In the context of oil and gas industry, risks are those situations that expose the operations of the oil and gas into unexpected danger. In this regard, there is a high potential of the investors in the oil and gas industry losing the value for their investment. In some instances, the risks that arise in the course of the oil and gas exploration has the potential of causing harm and even loss of life (Hinkelmann & Swidler, 2004). The bigger the risks, the higher the probability that the operations of the oil and gas investors are subjected to threat, damage, injury, liability, or the loss of the entire investment.

The oil and gas investment are subjected to several types of risks that threaten their operations and profitability. The risks faced by the oil and gas companies can be divided into upstream risks, mid-stream risks, and downstream risks. In the upstream, the oil and gas companies are constantly faced with political risks and uncertainty as political environment change with time. In most cases, the national governments become protectionist and this pose a great challenge to the oil and gas industry (Lajili & Zéghal, 2005). Due to constant changes in political leadership of the host countries, the oil and gas operators usually find themselves in unfamiliar environments with strange laws being enacted to unwelcoming political leaders. In the upstream, the oil and gas operators are constantly faced with health, safety, and environmental risks that derail their operations (Minassian & Jergeas, 2003). The oil and gas industries are also faced with financial risks in case of unfriendly economic environment with high cost of operations. In the recent past, there have been heightened climate change concerns with uncertain energy policy that make the future of their operations unknown.

In the mid-stream, the risks is not as high as in the upstream because it mainly involves transportation, processing, and storage of oil and gas products. In the mid-stream, oil and gas operations are subjected to health and safety risks that are related to transportation, processing, and storage of the oil and gas reserves (Chen et al, 2014). In the downstream, the risks in oil and gas operations are also reduced similar to the case in the mid-stream. The volatility in the oil prices is one of the greatest risks that oil and gas companies faces in the downstream since it has the potential of dictating the profit levels realized by such venture.

The heightened liability related health, safety, and environmental compliance pose a major risk to oil and gas companies. In this regard, the risks related to health, safety, and environmental compliance should be well distributed among the stakeholders so that the risk does not rest with the contractor alone (Cordner, 2011). An arrangement can be reached, such that the stakeholder’s share the profits are they are to share the risks as was in the case of British Colombia and Alberta-BC in Canada. Apart from environmental risks, the legal risks have heightened in the oil and gas industry, following a series of incidences that have resulted in costly litigation. In this regard, there has been a strong emphasis on the owner-operator sharing risk with contractors, suppliers, and field service companies to minimize the effect of such risks on one single entity. To solve such risks, agreements must evolve around the contract processes across the whole enterprise to seal all the possible legal loopholes that may prove costly in the end. In addition, the contractual agreements must be able to adapt to constantly changing business and economic environment so that they are in tandem with the daily realities of the business environment (Tayyebi, Chenani, & Kashkooli, 2014).

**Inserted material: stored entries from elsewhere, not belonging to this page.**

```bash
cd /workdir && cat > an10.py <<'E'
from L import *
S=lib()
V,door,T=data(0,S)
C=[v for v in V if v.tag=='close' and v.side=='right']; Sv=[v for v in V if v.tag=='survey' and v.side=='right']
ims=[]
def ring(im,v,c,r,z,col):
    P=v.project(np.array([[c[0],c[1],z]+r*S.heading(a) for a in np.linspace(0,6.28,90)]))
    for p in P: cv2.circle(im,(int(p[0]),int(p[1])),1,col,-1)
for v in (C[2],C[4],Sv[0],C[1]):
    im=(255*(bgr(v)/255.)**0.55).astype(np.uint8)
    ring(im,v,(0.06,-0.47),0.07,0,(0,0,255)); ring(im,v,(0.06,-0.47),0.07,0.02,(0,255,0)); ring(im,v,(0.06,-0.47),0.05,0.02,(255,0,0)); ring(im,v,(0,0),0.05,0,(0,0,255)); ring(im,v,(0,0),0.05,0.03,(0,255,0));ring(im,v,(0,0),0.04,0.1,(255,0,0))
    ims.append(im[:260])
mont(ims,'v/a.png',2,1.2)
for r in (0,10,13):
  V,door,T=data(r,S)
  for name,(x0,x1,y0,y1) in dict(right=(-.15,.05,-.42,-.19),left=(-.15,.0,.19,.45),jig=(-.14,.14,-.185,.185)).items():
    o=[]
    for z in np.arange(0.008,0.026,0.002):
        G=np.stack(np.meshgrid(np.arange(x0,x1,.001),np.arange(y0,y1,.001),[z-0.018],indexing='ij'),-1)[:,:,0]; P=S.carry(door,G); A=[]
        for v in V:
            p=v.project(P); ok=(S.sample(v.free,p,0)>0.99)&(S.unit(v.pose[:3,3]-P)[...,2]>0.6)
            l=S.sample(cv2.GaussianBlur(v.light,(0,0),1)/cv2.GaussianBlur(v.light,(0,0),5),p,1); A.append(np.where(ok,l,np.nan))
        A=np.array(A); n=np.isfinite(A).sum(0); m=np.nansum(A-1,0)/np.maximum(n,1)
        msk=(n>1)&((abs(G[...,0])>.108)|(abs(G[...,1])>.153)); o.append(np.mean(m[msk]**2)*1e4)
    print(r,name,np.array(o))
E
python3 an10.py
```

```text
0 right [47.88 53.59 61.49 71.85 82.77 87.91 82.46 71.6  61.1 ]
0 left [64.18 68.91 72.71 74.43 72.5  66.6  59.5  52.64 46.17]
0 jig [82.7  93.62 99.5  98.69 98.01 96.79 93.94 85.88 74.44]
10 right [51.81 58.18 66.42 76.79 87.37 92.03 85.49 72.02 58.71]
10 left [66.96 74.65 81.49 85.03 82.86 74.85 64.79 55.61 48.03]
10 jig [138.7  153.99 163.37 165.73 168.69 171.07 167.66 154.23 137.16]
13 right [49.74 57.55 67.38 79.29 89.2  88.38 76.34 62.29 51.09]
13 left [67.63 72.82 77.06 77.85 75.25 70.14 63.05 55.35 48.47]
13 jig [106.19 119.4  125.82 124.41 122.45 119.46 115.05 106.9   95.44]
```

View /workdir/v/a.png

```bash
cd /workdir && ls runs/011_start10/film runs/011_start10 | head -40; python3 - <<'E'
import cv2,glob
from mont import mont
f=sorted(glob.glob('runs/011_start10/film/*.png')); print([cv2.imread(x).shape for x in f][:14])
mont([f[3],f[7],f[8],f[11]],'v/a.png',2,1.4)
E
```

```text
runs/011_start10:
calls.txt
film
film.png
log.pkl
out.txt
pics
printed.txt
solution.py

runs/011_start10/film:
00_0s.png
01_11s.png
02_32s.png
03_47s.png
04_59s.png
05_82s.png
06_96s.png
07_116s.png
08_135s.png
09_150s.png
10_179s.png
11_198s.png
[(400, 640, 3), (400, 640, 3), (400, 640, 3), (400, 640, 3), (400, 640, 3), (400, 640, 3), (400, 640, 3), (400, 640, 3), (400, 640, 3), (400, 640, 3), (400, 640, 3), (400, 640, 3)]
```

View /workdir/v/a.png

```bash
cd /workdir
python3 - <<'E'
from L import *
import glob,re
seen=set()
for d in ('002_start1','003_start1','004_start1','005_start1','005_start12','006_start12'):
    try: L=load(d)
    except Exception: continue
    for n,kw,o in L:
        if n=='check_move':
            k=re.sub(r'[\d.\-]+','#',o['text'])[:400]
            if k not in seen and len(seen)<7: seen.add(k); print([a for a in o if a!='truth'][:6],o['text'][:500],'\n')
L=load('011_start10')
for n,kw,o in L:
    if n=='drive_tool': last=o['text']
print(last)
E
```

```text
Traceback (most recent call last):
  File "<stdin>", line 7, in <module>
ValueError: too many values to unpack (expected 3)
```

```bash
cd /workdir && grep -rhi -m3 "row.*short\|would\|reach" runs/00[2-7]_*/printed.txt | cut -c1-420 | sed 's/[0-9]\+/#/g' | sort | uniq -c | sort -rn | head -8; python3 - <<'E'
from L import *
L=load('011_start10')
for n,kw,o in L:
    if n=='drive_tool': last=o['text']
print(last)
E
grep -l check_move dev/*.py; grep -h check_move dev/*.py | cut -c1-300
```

There are two types of indemnities mainly the simple and the mutual indemnities whereby, the indemnitor agrees to take responsibility of the indemnitee where loss is experienced in simple circumstances. This mainly occurs in the case of simple indemnity. However, on the side of mutual indemnity, all the parties are financially responsible for what happens to each other. The coverage of indemnity is depended on the negotiations made by involved parties. Peculiarities are catered for by mutual indemnity with good plans being set aside. This is because; principle is paid by the alternative contractual clauses, which avoids negligence and impractical practice in the oil and gas industry. Costs in gas and oil industry are being catered for through avoiding of insurance layers with high premiums whereby, this happens in the simplification of contractual negotiations. In mutual indemnity, one party is willing to save the other in danger time, even if it means through the use of the other party resources no matter the fault occurrence (Minassian & Jergeas, 2003). Simple indemnities for that matter can be said to be unilateral following that only one party is responsible for taking charge of the other needs while mutual indemnities is bilateral with all parties having to take charge of the needs and failures of one another. Jurisdictions are well set aside before the laws are implemented to ensure that they are well incorporated to avoid risk occurrence in the both industries (Mubin & Mannan, 2013).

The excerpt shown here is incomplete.